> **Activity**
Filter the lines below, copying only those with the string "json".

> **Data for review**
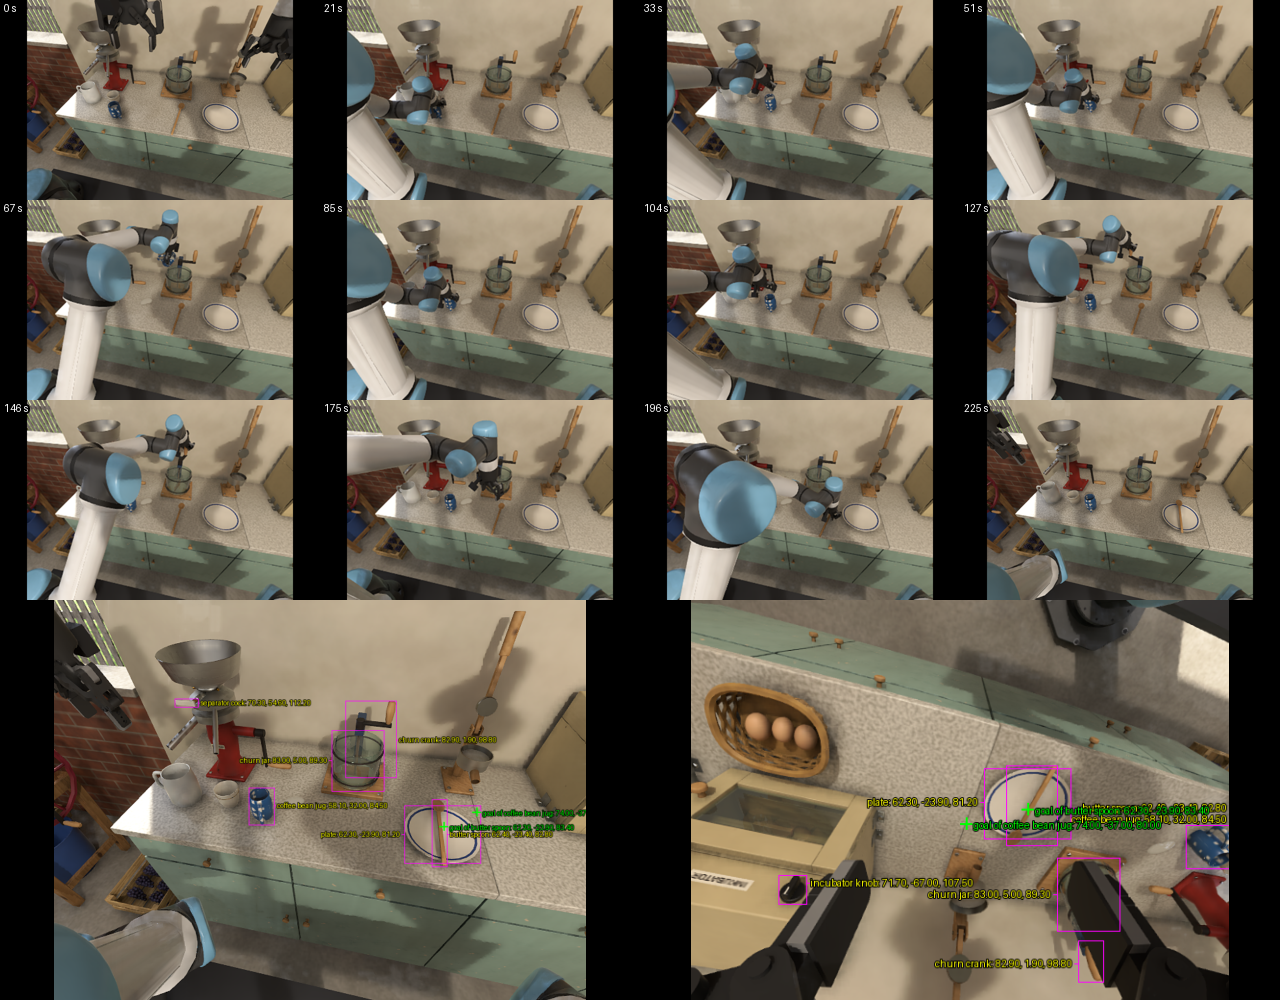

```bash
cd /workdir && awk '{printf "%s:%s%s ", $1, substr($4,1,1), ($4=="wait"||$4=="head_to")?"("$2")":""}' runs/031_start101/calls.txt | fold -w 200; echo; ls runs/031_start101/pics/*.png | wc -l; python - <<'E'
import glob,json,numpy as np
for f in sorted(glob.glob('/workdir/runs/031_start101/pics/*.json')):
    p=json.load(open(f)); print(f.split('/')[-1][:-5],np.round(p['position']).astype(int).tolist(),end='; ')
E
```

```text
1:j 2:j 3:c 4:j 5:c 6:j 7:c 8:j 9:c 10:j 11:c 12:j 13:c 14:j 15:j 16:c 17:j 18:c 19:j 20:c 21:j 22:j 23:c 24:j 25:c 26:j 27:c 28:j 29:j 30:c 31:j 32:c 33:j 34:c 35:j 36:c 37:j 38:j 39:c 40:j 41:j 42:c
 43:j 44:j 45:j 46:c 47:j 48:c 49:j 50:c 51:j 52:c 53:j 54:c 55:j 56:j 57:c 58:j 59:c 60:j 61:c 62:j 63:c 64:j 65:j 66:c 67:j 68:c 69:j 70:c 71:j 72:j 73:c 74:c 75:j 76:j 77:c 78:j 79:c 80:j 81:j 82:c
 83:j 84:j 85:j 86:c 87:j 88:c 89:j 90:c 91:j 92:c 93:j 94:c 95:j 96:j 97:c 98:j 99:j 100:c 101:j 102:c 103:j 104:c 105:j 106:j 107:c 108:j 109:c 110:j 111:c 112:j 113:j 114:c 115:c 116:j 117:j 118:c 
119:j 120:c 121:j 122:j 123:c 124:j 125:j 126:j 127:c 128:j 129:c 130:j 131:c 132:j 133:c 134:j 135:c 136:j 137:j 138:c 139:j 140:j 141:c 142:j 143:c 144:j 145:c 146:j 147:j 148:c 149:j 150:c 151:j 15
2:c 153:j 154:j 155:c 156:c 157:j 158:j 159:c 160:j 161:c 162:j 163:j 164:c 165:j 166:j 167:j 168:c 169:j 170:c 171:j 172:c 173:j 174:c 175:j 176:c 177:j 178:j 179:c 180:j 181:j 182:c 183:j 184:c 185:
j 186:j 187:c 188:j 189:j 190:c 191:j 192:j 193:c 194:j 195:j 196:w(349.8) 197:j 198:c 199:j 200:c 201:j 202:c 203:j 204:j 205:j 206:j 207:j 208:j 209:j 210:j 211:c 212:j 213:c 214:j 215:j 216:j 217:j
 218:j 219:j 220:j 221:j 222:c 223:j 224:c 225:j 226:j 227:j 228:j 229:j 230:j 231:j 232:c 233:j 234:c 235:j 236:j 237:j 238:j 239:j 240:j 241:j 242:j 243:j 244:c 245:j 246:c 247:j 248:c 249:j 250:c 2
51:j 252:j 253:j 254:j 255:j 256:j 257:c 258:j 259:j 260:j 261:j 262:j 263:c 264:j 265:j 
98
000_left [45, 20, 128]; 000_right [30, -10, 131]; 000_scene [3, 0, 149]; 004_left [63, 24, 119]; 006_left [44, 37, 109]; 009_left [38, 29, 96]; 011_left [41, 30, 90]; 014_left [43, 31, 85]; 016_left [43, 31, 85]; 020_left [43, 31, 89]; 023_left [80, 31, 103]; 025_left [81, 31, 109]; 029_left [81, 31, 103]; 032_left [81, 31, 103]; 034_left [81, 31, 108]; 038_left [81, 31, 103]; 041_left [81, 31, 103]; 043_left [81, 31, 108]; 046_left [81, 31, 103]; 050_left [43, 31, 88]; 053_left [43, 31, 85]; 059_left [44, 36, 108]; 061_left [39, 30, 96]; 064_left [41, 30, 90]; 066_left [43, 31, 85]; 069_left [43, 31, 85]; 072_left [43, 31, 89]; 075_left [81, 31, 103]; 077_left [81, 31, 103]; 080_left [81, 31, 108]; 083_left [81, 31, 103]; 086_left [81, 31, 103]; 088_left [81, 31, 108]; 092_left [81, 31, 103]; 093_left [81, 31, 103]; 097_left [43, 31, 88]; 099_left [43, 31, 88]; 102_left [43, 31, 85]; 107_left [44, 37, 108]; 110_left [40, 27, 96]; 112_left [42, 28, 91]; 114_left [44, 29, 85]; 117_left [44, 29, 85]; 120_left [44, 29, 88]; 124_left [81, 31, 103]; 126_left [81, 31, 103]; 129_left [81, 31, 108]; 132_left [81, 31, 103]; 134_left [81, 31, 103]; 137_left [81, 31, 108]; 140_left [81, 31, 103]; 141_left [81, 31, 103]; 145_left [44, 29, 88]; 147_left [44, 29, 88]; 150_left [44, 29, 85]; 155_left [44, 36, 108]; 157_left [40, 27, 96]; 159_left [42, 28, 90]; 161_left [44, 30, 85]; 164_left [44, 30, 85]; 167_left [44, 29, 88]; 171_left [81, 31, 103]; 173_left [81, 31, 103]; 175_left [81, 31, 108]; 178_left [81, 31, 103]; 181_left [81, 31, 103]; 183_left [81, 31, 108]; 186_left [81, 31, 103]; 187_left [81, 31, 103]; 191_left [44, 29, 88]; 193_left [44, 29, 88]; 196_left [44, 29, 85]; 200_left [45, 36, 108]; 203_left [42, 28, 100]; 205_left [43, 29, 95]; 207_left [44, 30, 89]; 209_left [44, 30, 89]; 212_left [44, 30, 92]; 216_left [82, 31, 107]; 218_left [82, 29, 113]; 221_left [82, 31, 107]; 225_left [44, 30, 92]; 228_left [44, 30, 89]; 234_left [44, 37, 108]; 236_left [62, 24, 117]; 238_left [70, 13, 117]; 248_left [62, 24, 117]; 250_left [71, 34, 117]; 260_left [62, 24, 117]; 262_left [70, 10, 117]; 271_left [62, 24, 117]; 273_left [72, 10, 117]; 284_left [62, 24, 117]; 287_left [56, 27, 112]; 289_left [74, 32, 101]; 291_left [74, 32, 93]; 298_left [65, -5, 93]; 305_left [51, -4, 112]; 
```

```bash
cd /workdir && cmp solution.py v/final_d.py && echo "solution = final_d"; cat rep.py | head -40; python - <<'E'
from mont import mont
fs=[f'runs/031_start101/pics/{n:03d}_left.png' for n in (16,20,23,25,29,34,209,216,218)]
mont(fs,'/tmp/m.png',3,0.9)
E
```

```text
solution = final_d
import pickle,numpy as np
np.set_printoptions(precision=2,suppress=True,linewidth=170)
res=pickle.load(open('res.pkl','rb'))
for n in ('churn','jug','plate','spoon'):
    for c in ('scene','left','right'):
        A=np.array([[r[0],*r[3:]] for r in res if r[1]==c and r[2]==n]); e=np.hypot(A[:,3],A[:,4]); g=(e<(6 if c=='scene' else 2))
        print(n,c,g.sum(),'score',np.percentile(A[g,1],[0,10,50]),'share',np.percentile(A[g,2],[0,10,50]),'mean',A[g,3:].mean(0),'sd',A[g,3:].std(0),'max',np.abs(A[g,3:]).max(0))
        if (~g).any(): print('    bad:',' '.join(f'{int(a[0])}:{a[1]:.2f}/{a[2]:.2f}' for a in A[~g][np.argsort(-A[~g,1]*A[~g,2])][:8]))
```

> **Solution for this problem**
import glob,json,numpy as np
for f in sorted(glob.glob('/workdir/runs/031_start101/pics/*.json')):
    p=json.load(open(f)); print(f.split('/')[-1][:-5],np.round(p['position']).astype(int).tolist(),end='; ')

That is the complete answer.